Contact electrification (CE), the transfer of electric charge between objects during contact, is a ubiquitous and widely studied phenomenon, yet poorly understood. Static charges can build up on an insulating surface and can lead to electrostatic discharge (ESD) on sensitive semiconductor devices. CE is not only important in industry, but also appears in many different settings, eg, the formation of planets, pollen transport or lightning during thunderstorms.
A powerful tool for studying CE is Kelvin Probe Force Microscopy (KPFM), where electrical signals from an AFM tip allow one to spatially map a voltage above a surface that is caused by the presence of charge. However, a fundamental challenge from KPFM is to convert the voltage map to a surface charge density map. Without a method to convert voltage to charge, the signal from KPFM remains qualitative.

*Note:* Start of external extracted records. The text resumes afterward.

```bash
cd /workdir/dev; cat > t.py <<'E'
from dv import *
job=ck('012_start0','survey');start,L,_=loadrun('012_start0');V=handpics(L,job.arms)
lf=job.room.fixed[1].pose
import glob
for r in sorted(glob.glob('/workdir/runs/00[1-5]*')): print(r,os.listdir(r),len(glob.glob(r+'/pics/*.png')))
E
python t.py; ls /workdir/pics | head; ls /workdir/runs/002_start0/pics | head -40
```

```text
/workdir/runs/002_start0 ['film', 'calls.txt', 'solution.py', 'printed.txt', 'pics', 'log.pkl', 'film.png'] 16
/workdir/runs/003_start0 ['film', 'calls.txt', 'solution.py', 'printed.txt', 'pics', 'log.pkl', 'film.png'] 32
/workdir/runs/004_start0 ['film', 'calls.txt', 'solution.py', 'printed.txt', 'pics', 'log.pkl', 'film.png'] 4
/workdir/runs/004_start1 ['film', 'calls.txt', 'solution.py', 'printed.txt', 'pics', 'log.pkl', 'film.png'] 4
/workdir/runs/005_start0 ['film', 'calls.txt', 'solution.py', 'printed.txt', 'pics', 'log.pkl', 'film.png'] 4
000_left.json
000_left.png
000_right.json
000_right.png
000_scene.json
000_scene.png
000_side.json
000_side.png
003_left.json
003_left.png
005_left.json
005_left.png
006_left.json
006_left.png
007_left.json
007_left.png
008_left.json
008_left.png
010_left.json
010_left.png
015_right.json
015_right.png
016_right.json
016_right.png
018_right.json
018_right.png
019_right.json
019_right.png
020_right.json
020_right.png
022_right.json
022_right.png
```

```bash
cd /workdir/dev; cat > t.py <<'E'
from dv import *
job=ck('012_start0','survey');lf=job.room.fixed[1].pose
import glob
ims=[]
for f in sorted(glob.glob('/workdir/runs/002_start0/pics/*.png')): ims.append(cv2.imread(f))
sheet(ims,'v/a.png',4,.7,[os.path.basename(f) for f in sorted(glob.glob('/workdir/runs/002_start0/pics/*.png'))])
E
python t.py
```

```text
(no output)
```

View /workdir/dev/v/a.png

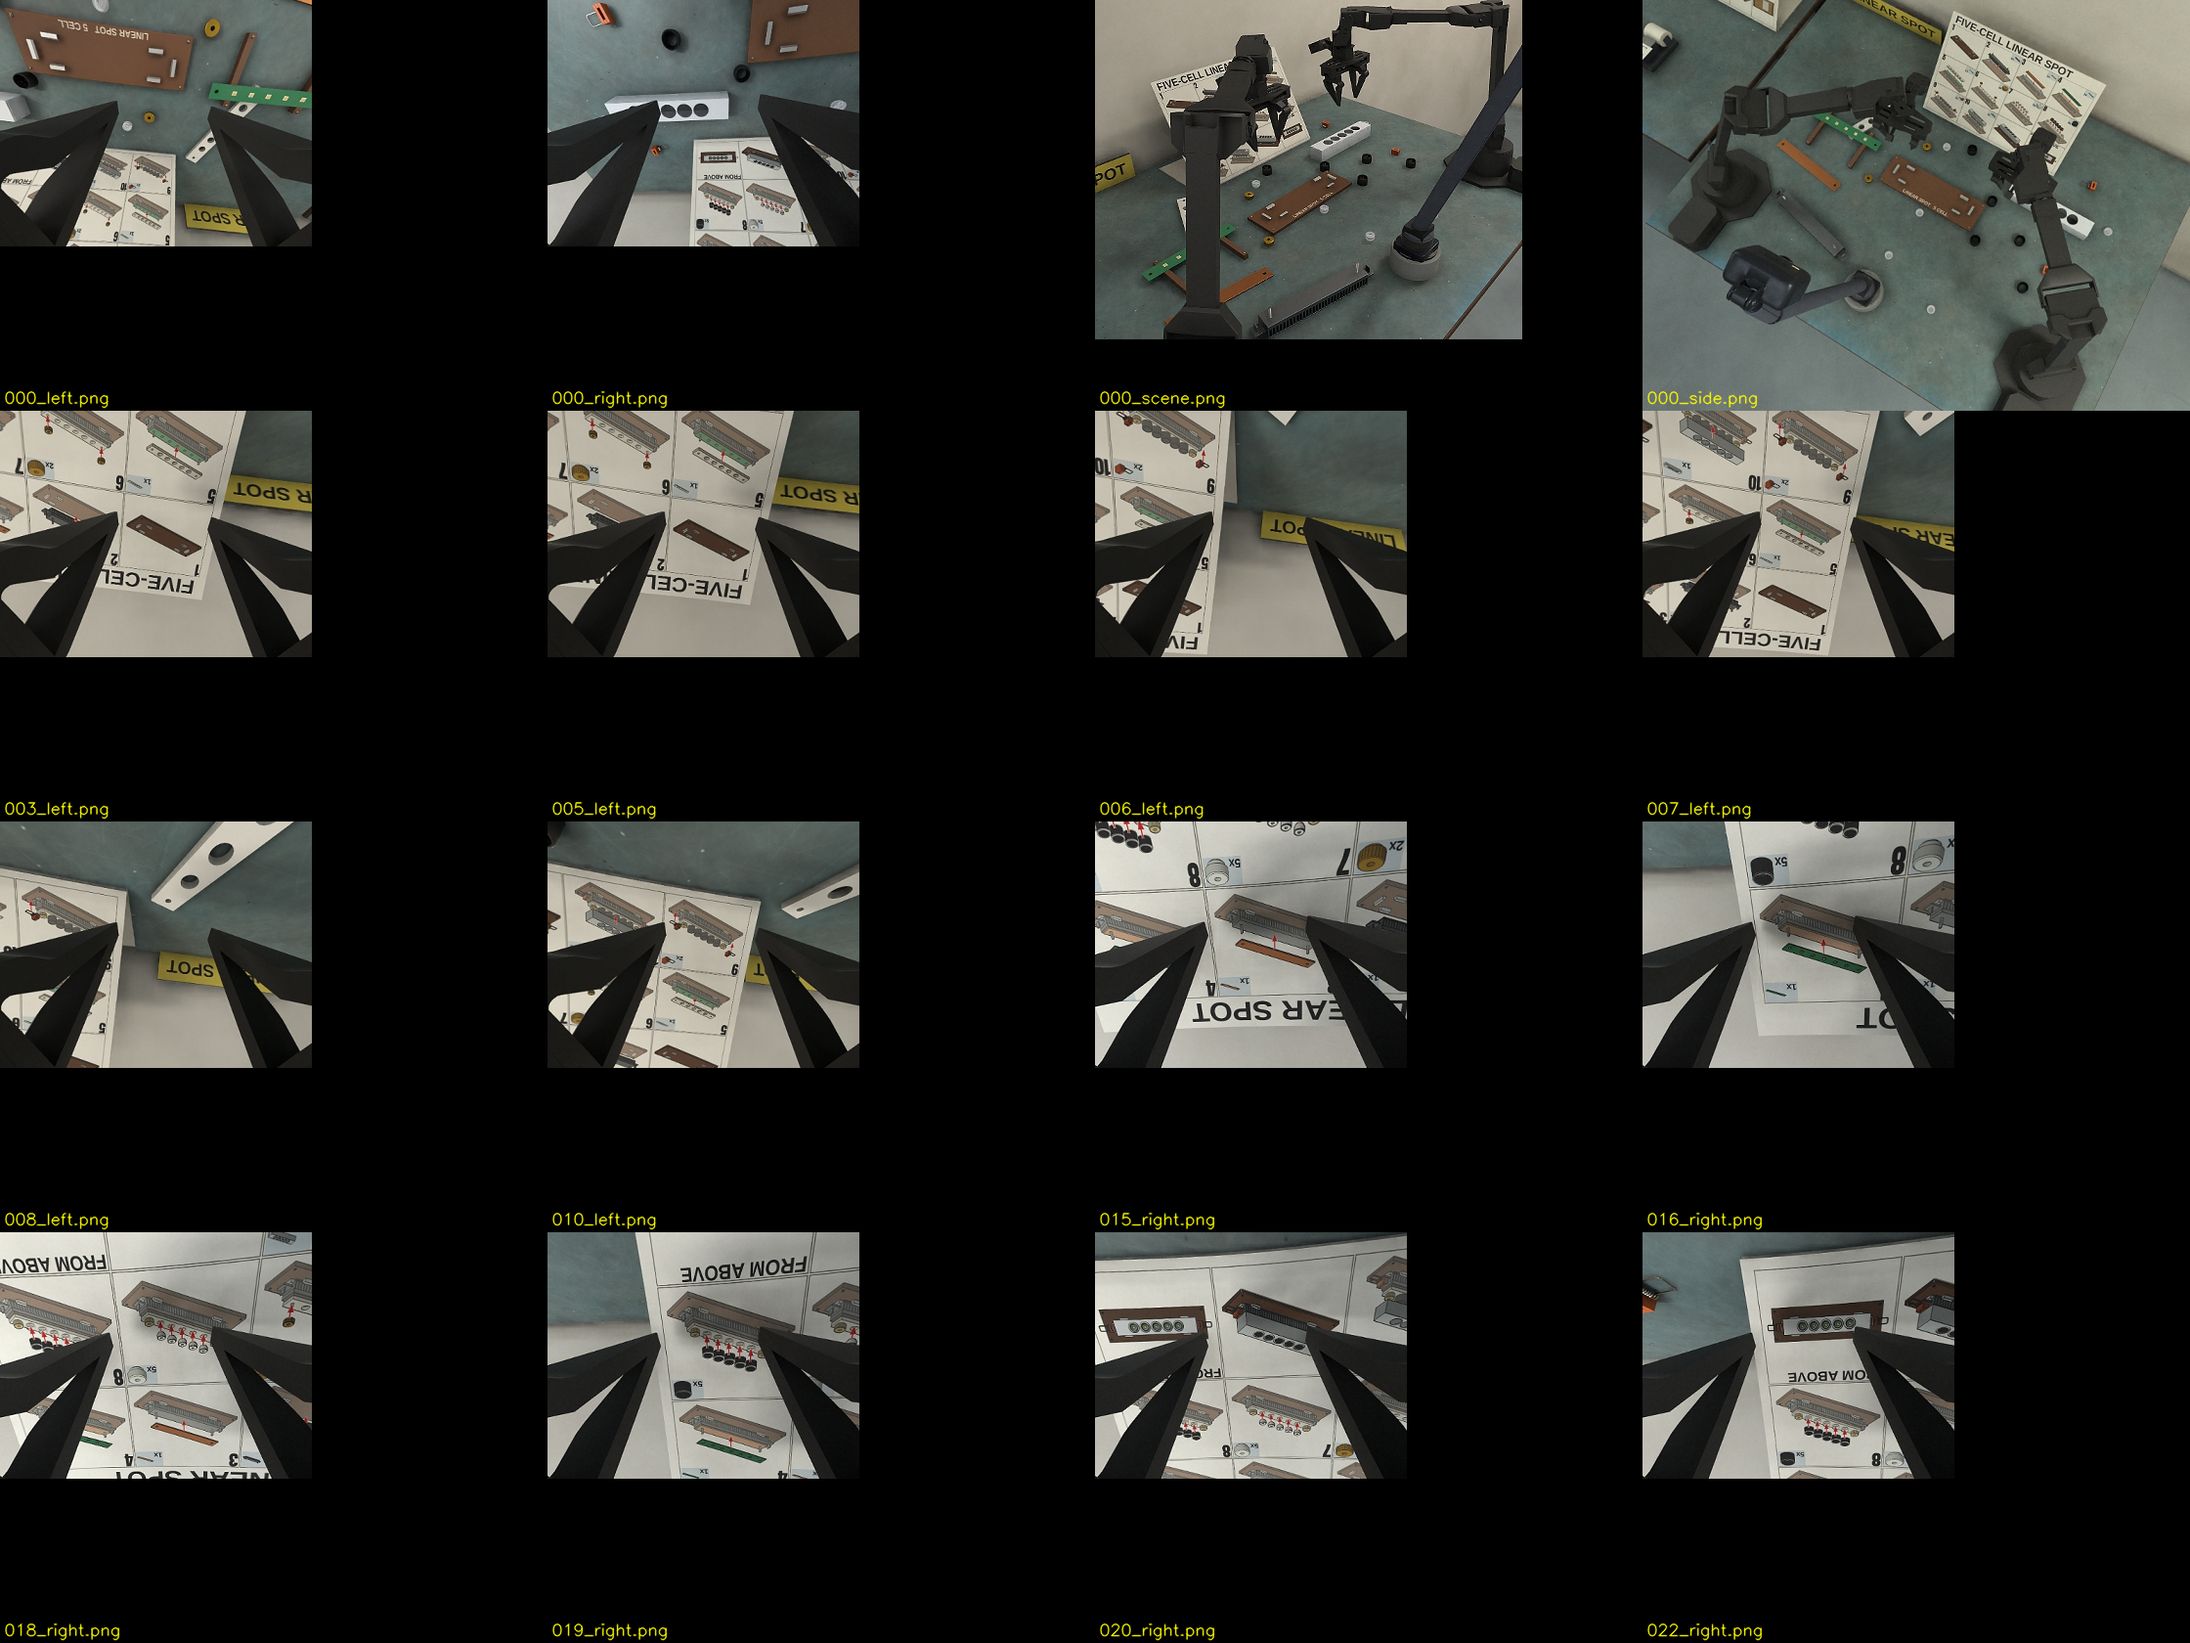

We have developed a method to convert KPFM voltage maps to surface charge density maps [1]. Due to superposition, the measured KPFM voltage at any location is the summed contribution from the point-charge KPFM voltage of each carrier on the surface. We take advantage of this and do finite element simulations (FEM) to determine the Green's function for the tip-sample-ground system. Using this as a kernel, we deconvolve the KPFM map and extract the charge distribution. We are using this approach to precisely extract surface charge densities from experimental data of charge transfer, thus bringing KPFM from qualitative to quantitative.

 

References:
[1] Pertl, F., Sobarzo, J.C., Shafeek, L., Cramer, T., & Waitukaitis, S. (2022). Quantifying nanoscale charge density features of contact-charged surfaces with an FEM/KPFM-hybrid approach. Physical Review Materials, 6(12), 125605.